Wounded Lover: When Love is a Constant Struggle
“If you are silent about your pain, they’ll kill you and say you enjoyed it.”
-Zora Neale Hurston
We all feel lonely sometimes. But some people fight that battle harder than others. Have you ever felt haunted by loneliness? Felt unlovable or a sense of defectiveness? We all cope with childhood wounds to the best of our ability because we all have certain wounds from childhood, although the wounding may be felt at various levels of intensity. But there are those who act out in adult relationships because of their childhood wounds and cause harm to others. Have you worried that maybe you love too much or too hard, sharing a level of devotion that the other person may not deserve? There’s nothing wrong with being loving, but people-pleasing crosses a line.
Crossing the line of thoughtfulness or generosity into self-sacrifice makes me think about the distinction between being possessive or jealous, versus being territorial. Territorial means you protect what you cherish, but never at the expense of the thing or person. Whereas, feeling jealous or possessive usually involves the fear of losing something and then overstepping an important boundary. Love can make you feel "crazy." Neuroscience doesn't call it an addictive love cycle happening in your brain for no reason. There's a time when you're falling in love when the chemicals in your brain actually go catawampus. So, what happens when a person mixes that with deep-seated childhood trauma?
They could become obsessive, inappropriately possessive, or maybe even delusional about the state of the relationship. They can become wounded men like the character Joe in Netflix and Lifetime's You. I love how they walk us through each of his relationships while giving us his inner dialogue. The twisted stories he's telling himself to rationalize his possessiveness, his cruelty, his manipulation. He's so delusional that he really believes he loves these women when the truth is that he really sees each of these women as his own wounded mother, whom he's desperate to protect.
He love bombs the women in his life, giving them the perfect fantasy, all while he tries to control every aspect of their lives. And when they ultimately see through his lies and manipulation, he violently discards them. The women don't trust their intuition even though they know that at some level, he's too good to be true. But it feels delicious to believe the lie. To believe in the fantasy of what he’s offering. So, they paint red flags green. I think it also shows what too many women have had to endure for the promise of a loving long-term relationship. I’ve seen versions of that not only in my clinical experience, but also in my experience from my work on the television show, TV One's Fatal Attraction.

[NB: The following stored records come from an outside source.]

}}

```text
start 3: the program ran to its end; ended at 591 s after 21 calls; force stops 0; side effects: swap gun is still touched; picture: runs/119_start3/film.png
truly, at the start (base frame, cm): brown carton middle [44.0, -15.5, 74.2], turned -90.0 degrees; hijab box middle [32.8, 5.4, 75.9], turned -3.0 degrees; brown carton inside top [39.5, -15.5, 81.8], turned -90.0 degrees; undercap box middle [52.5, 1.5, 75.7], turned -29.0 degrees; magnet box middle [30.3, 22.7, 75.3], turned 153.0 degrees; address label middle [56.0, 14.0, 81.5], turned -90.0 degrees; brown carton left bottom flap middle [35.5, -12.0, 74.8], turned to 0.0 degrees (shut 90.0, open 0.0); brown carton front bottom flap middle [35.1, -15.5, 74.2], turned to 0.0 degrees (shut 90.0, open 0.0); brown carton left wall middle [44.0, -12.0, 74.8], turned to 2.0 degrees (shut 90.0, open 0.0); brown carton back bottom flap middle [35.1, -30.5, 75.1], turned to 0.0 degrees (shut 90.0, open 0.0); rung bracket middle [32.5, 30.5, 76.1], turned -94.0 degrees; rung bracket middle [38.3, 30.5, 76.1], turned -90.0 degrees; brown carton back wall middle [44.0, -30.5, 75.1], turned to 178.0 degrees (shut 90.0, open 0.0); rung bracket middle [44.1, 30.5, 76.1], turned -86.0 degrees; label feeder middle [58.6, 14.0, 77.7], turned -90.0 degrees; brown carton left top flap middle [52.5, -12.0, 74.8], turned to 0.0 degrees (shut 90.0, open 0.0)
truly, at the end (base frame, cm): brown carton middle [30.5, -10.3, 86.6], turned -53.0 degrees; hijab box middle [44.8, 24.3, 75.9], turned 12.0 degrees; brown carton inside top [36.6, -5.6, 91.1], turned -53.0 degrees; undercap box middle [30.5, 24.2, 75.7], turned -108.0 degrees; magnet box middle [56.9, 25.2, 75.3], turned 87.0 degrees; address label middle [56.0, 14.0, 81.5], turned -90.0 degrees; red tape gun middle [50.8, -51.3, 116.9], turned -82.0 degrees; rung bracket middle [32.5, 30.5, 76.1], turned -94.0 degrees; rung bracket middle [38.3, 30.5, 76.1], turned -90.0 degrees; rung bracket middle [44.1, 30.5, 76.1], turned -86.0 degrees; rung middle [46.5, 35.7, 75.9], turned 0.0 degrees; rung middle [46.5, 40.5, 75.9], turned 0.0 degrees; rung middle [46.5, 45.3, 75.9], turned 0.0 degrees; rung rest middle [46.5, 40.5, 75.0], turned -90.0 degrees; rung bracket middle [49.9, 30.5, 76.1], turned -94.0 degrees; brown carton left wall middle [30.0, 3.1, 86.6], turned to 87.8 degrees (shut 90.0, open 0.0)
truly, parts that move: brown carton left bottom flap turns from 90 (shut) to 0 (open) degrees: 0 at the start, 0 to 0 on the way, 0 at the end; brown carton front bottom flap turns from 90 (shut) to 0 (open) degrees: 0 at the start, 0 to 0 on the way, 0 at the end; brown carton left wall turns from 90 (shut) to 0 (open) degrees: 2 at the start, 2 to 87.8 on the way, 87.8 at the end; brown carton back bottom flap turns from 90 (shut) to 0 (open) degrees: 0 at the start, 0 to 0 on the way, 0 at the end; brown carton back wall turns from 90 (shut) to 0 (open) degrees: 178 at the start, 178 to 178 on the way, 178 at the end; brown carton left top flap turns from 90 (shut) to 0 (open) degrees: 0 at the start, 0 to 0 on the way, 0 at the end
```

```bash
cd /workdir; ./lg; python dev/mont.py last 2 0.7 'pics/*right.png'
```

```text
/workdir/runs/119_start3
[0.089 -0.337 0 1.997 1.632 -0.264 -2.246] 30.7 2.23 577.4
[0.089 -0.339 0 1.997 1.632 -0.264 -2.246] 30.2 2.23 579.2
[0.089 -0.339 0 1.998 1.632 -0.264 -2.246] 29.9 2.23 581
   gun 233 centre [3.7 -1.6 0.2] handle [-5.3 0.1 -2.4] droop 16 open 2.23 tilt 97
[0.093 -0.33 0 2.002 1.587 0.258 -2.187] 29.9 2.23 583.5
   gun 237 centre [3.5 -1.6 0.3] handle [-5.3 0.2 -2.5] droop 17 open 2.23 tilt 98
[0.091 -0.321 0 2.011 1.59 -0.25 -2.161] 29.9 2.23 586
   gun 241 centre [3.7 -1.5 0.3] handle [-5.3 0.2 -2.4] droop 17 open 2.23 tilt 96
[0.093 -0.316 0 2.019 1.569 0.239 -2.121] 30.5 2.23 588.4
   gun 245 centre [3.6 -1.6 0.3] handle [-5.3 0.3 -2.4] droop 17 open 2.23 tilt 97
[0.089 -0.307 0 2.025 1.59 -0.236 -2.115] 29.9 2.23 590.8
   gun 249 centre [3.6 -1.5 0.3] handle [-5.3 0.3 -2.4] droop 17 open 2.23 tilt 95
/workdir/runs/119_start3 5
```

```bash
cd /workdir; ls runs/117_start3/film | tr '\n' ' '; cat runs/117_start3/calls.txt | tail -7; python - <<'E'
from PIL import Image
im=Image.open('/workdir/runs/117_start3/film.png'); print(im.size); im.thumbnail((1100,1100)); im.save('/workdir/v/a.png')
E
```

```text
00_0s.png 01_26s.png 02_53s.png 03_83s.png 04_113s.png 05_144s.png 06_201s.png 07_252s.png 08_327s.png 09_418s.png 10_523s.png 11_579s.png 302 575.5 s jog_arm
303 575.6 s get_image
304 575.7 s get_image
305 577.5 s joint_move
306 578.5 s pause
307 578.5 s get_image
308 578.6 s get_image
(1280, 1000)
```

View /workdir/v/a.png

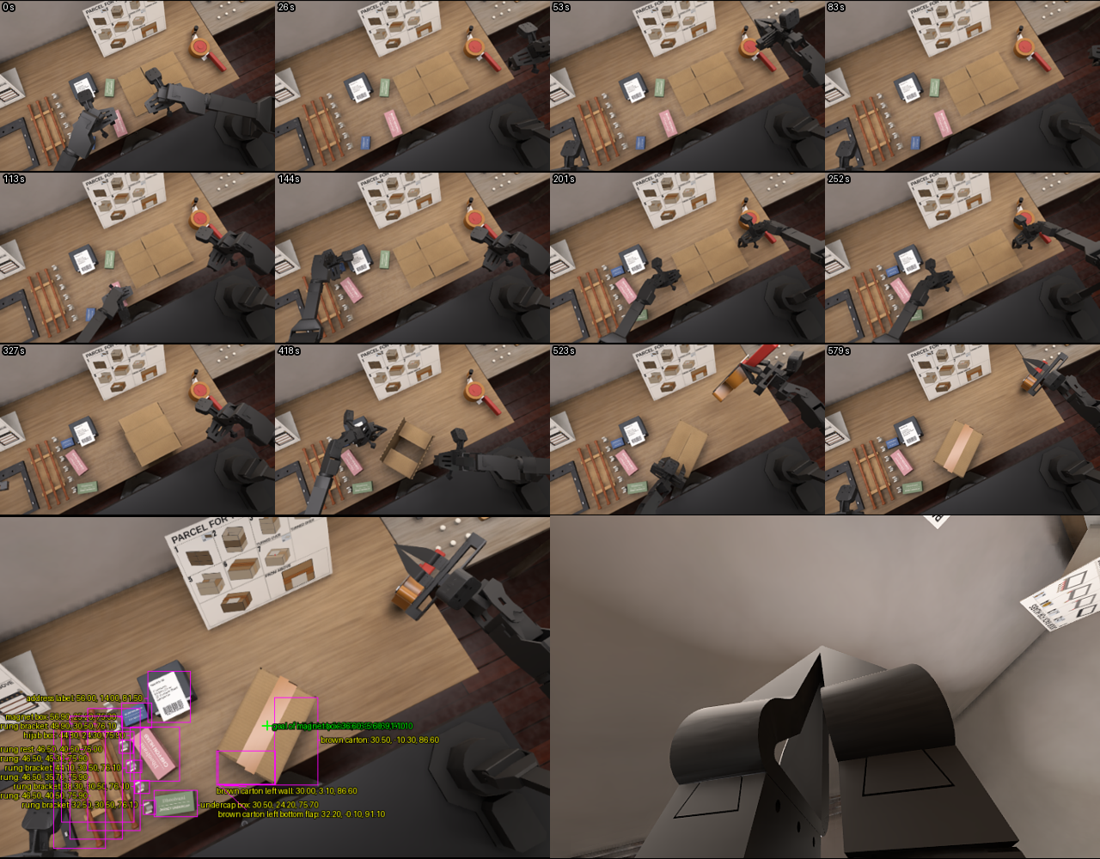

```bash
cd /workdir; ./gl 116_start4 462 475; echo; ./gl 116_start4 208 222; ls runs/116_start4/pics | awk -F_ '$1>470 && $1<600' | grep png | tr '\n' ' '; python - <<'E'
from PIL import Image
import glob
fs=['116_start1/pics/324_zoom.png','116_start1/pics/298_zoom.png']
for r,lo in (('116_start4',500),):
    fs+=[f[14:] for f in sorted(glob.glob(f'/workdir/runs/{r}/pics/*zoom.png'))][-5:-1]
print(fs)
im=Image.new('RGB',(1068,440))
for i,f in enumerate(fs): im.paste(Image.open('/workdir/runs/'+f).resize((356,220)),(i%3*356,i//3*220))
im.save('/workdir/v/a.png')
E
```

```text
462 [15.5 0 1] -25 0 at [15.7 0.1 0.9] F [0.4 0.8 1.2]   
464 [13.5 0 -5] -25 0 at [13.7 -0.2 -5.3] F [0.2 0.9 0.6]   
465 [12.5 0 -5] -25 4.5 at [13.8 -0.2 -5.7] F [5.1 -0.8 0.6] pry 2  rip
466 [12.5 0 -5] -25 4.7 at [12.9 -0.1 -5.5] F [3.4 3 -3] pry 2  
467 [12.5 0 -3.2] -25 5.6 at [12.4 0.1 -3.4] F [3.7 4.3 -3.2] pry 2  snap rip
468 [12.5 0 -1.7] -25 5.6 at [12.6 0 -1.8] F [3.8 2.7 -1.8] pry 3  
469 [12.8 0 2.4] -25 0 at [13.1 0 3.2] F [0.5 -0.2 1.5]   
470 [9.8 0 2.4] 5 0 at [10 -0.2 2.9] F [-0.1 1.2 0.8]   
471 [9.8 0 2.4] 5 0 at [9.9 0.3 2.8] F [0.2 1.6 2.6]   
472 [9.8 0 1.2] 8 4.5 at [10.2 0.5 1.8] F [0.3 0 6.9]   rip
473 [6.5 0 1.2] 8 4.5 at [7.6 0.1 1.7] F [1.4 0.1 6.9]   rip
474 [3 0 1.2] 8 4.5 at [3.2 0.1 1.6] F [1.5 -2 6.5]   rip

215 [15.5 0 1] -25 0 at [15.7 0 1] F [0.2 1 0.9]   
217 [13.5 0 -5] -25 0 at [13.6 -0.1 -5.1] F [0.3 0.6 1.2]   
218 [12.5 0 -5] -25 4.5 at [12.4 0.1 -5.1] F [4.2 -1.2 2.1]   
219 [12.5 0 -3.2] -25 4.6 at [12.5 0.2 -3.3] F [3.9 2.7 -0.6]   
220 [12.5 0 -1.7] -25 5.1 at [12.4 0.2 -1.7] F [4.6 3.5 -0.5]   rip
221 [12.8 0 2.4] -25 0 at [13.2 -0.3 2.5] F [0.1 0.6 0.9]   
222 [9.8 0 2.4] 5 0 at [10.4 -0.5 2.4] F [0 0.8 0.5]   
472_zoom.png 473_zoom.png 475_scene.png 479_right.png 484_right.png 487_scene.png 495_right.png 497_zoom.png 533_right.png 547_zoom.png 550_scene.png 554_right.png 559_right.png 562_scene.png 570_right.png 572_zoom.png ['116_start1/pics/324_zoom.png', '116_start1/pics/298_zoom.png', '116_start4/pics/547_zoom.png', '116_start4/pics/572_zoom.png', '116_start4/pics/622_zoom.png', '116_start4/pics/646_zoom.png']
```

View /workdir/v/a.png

I’m not saying that men don't have to push hard things down and compartmentalize. But women tend to be more physically vulnerable and endure threats of sexual assault, verbal and physical abuse, and mental manipulation, all from an initial promise of love. For happily ever after. People ask themselves why these women stay in these unhealthy relationships. There’s often so much criticism as to why women who have survived men who abuse their power over them in the workplace keep going to work. They believe she must be lying. These women are too often given very little empathy once they share their stories even though it’s a desperate push for survival that makes them suffer these silent sorrows.
I don't know that it serves any of us to rush to believe in situations where we weren't present. Consider facts and evidence. But when a person shows you signs of a lack of empathy, believe them. When a person shows you a lack of respect for survivors, from subtle sexism to more hostile forms of abuse, believe them. There is no solace next to a bully. But it's easy to believe in the fantasy of a romantic knight in shining armor because we have to cope in a world where wounded men who prey on women actually exist. So again, when you see the red flags, listen to your intuition. Don't paint red flags green. None of us are invincible from being one of "those" women.